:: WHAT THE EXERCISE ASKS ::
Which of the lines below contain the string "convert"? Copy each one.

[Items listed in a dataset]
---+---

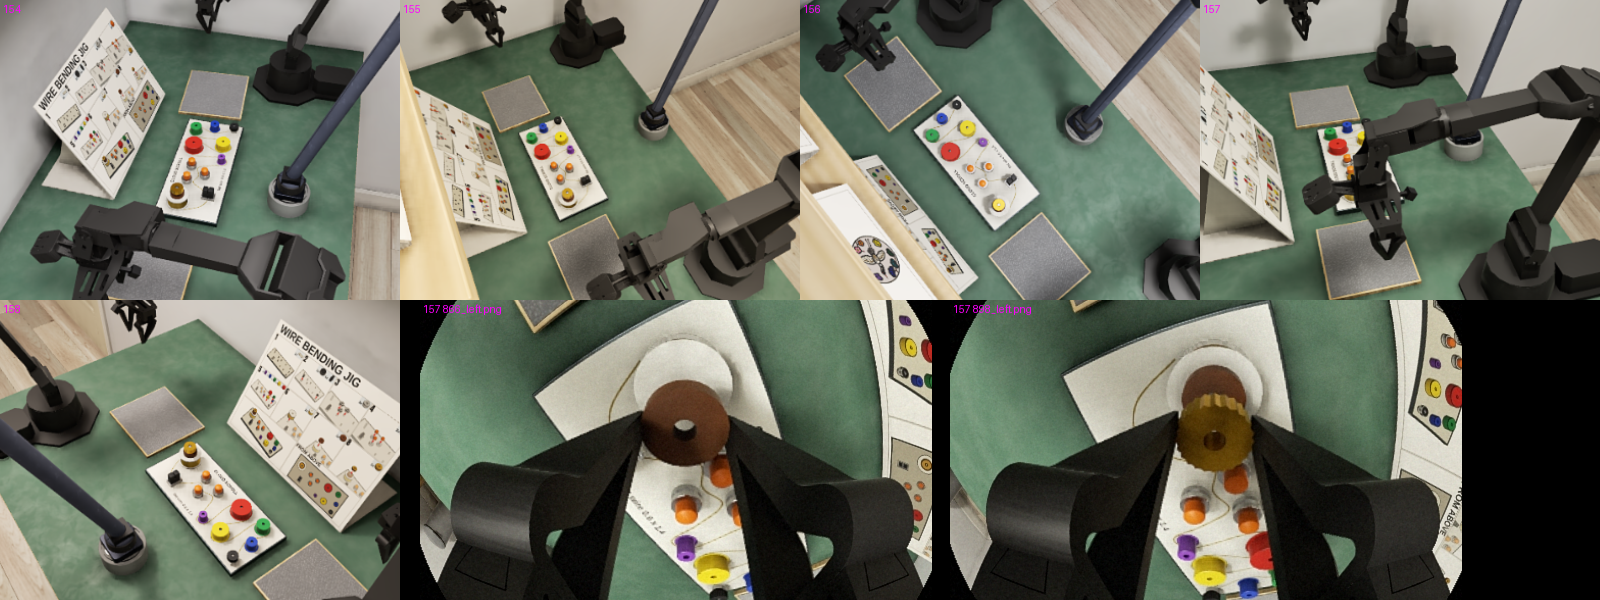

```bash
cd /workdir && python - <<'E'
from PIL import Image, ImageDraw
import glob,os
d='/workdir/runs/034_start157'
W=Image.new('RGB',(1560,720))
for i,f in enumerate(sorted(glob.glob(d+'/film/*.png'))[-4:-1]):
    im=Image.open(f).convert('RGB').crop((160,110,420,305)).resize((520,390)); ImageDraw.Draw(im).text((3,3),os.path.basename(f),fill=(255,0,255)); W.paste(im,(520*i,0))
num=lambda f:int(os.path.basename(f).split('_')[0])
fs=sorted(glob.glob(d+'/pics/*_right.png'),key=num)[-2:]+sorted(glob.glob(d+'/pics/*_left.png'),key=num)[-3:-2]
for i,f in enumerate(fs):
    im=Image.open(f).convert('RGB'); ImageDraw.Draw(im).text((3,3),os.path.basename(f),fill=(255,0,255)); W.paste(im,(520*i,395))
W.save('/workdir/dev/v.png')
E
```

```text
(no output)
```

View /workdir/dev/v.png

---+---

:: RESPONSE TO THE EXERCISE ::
    im=Image.open(f).convert('RGB').crop((160,110,420,305)).resize((520,390)); ImageDraw.Draw(im).text((3,3),os.path.basename(f),fill=(255,0,255)); W.paste(im,(520*i,0))
    im=Image.open(f).convert('RGB'); ImageDraw.Draw(im).text((3,3),os.path.basename(f),fill=(255,0,255)); W.paste(im,(520*i,395))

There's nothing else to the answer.